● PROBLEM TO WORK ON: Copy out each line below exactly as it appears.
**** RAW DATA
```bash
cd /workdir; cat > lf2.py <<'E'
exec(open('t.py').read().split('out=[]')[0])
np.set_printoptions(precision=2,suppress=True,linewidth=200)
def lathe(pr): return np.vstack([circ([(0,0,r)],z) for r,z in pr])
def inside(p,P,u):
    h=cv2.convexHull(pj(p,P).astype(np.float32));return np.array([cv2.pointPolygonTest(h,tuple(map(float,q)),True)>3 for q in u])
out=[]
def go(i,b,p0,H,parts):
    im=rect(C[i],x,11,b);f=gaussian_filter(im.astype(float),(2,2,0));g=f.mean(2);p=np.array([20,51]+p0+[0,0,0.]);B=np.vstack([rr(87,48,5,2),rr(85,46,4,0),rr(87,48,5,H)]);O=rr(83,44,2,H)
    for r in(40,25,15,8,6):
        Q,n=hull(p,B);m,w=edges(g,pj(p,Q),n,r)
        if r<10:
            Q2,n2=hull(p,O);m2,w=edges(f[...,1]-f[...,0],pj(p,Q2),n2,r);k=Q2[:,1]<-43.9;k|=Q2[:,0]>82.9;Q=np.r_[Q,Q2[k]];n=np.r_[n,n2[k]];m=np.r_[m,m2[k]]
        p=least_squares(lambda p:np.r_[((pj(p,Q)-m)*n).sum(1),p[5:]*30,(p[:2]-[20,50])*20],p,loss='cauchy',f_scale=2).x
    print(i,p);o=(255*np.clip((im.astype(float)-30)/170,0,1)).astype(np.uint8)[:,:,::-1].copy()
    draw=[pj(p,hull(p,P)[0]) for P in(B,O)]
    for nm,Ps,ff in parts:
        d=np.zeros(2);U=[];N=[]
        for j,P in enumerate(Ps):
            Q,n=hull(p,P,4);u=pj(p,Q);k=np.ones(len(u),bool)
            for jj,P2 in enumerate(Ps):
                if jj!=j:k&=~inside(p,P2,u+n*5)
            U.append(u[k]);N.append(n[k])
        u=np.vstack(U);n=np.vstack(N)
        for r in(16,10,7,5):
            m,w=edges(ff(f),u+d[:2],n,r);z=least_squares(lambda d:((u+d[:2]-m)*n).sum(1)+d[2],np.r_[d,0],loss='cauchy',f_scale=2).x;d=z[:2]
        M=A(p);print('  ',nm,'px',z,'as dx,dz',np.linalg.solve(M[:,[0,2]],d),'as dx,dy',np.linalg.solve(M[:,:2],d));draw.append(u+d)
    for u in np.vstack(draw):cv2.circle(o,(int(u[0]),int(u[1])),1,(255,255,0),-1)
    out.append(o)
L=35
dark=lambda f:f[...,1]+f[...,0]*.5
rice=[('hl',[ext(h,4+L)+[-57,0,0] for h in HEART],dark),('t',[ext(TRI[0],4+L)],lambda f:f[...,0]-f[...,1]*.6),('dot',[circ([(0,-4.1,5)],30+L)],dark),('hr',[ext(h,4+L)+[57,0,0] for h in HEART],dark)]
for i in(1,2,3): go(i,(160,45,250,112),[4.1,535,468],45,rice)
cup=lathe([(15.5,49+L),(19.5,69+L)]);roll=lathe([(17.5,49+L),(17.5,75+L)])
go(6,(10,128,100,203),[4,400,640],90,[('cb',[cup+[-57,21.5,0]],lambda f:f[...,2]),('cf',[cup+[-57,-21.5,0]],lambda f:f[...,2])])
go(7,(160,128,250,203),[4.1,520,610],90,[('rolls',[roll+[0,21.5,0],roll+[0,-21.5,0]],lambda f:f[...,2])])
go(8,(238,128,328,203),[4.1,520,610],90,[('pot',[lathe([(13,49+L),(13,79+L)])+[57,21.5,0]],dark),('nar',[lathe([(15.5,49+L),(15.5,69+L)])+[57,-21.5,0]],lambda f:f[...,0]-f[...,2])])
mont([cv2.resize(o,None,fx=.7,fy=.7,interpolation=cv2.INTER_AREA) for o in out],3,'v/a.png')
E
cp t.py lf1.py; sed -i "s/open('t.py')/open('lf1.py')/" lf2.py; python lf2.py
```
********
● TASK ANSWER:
```bash
cd /workdir; cat > lf2.py <<'E'
exec(open('t.py').read().split('out=[]')[0])
np.set_printoptions(precision=2,suppress=True,linewidth=200)
def lathe(pr): return np.vstack([circ([(0,0,r)],z) for r,z in pr])
def inside(p,P,u):
    h=cv2.convexHull(pj(p,P).astype(np.float32));return np.array([cv2.pointPolygonTest(h,tuple(map(float,q)),True)>3 for q in u])
out=[]
def go(i,b,p0,H,parts):
    im=rect(C[i],x,11,b);f=gaussian_filter(im.astype(float),(2,2,0));g=f.mean(2);p=np.array([20,51]+p0+[0,0,0.]);B=np.vstack([rr(87,48,5,2),rr(85,46,4,0),rr(87,48,5,H)]);O=rr(83,44,2,H)
    for r in(40,25,15,8,6):
        Q,n=hull(p,B);m,w=edges(g,pj(p,Q),n,r)
        if r<10:
            Q2,n2=hull(p,O);m2,w=edges(f[...,1]-f[...,0],pj(p,Q2),n2,r);k=Q2[:,1]<-43.9;k|=Q2[:,0]>82.9;Q=np.r_[Q,Q2[k]];n=np.r_[n,n2[k]];m=np.r_[m,m2[k]]
        p=least_squares(lambda p:np.r_[((pj(p,Q)-m)*n).sum(1),p[5:]*30,(p[:2]-[20,50])*20],p,loss='cauchy',f_scale=2).x
    print(i,p);o=(255*np.clip((im.astype(float)-30)/170,0,1)).astype(np.uint8)[:,:,::-1].copy()
    draw=[pj(p,hull(p,P)[0]) for P in(B,O)]
    for nm,Ps,ff in parts:
        d=np.zeros(2);U=[];N=[]
        for j,P in enumerate(Ps):
            Q,n=hull(p,P,4);u=pj(p,Q);k=np.ones(len(u),bool)
            for jj,P2 in enumerate(Ps):
                if jj!=j:k&=~inside(p,P2,u+n*5)
            U.append(u[k]);N.append(n[k])
        u=np.vstack(U);n=np.vstack(N)
        for r in(16,10,7,5):
            m,w=edges(ff(f),u+d[:2],n,r);z=least_squares(lambda d:((u+d[:2]-m)*n).sum(1)+d[2],np.r_[d,0],loss='cauchy',f_scale=2).x;d=z[:2]
        M=A(p);print('  ',nm,'px',z,'as dx,dz',np.linalg.solve(M[:,[0,2]],d),'as dx,dy',np.linalg.solve(M[:,:2],d));draw.append(u+d)
    for u in np.vstack(draw):cv2.circle(o,(int(u[0]),int(u[1])),1,(255,255,0),-1)
    out.append(o)
L=35
dark=lambda f:f[...,1]+f[...,0]*.5
rice=[('hl',[ext(h,4+L)+[-57,0,0] for h in HEART],dark),('t',[ext(TRI[0],4+L)],lambda f:f[...,0]-f[...,1]*.6),('dot',[circ([(0,-4.1,5)],30+L)],dark),('hr',[ext(h,4+L)+[57,0,0] for h in HEART],dark)]
for i in(1,2,3): go(i,(160,45,250,112),[4.1,535,468],45,rice)
cup=lathe([(15.5,49+L),(19.5,69+L)]);roll=lathe([(17.5,49+L),(17.5,75+L)])
go(6,(10,128,100,203),[4,400,640],90,[('cb',[cup+[-57,21.5,0]],lambda f:f[...,2]),('cf',[cup+[-57,-21.5,0]],lambda f:f[...,2])])
go(7,(160,128,250,203),[4.1,520,610],90,[('rolls',[roll+[0,21.5,0],roll+[0,-21.5,0]],lambda f:f[...,2])])
go(8,(238,128,328,203),[4.1,520,610],90,[('pot',[lathe([(13,49+L),(13,79+L)])+[57,21.5,0]],dark),('nar',[lathe([(15.5,49+L),(15.5,69+L)])+[57,-21.5,0]],lambda f:f[...,0]-f[...,2])])
mont([cv2.resize(o,None,fx=.7,fy=.7,interpolation=cv2.INTER_AREA) for o in out],3,'v/a.png')
E
cp t.py lf1.py; sed -i "s/open('t.py')/open('lf1.py')/" lf2.py; python lf2.py
```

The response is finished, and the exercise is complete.